The Nobel committee has awarded this year’s prize in physiology or medicine to Dr. Robert Edwards, a pioneer of in vitro fertilization. Given how long ago this achievement took place, this decision is surely meant to be read partially as a political statement – an implicit rebuke of the right-wing churches that want to deny people the right to exercise control over their own bodies.
And right on cue, the Roman Catholic church stepped in to once again remind us of its existence:
The Vatican-based International Federation of Catholic Medical Associations also expressed its dismay about the Nobel committee’s announcement.
Jose Simon Castellvi, the federation’s president, said: “Although IVF has brought happiness to the many couples who have conceived through this process, it has done so at an enormous cost. That cost is the undermining of the dignity of the human person.”

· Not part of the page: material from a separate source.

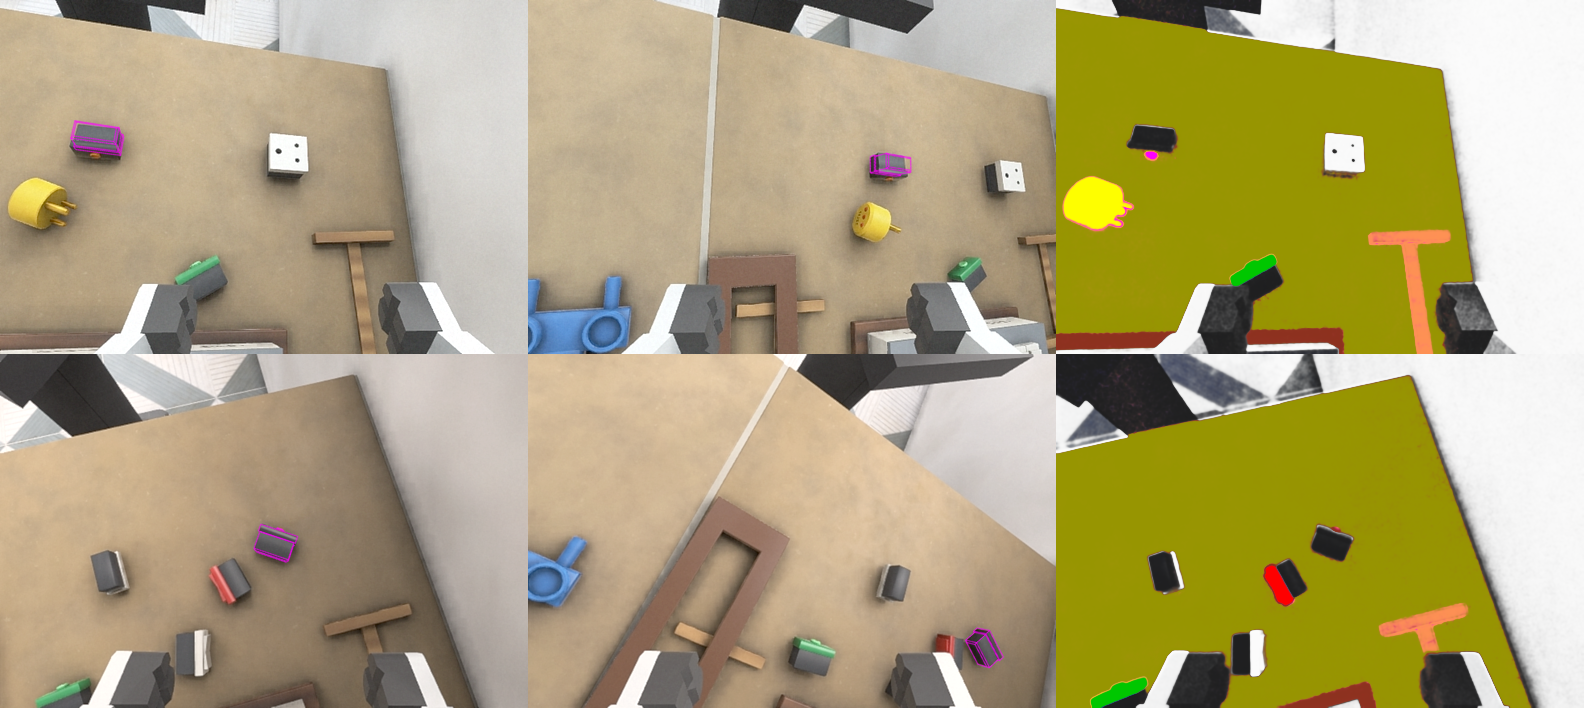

A 2008 document on bioethics issued by the Congregation for the Doctrine of the Faith repeated earlier Vatican condemnations of in vitro fertilisation because it separates procreation from the conjugal act in marriage…
Whatever else you can say about them, at least the Catholic hierarchy realizes the implications of their own beliefs. A normal IVF cycle involves the fertilization of multiple eggs, of which only one is usually implanted and the rest discarded – so if a fertilized egg is a person possessing a soul, then fertility clinics would be engaging in destruction of human life akin to abortion. So it makes sense, given their starting premises, that they’d be opposed to that as well. On the other hand, you have to admit that their opposition seems much more perfunctory, compared to the time, energy and effort they spend trying to stop abortion. When was the last time you heard of someone being denied communion for having a test-tube baby, or pro-lifers picketing a fertility clinic?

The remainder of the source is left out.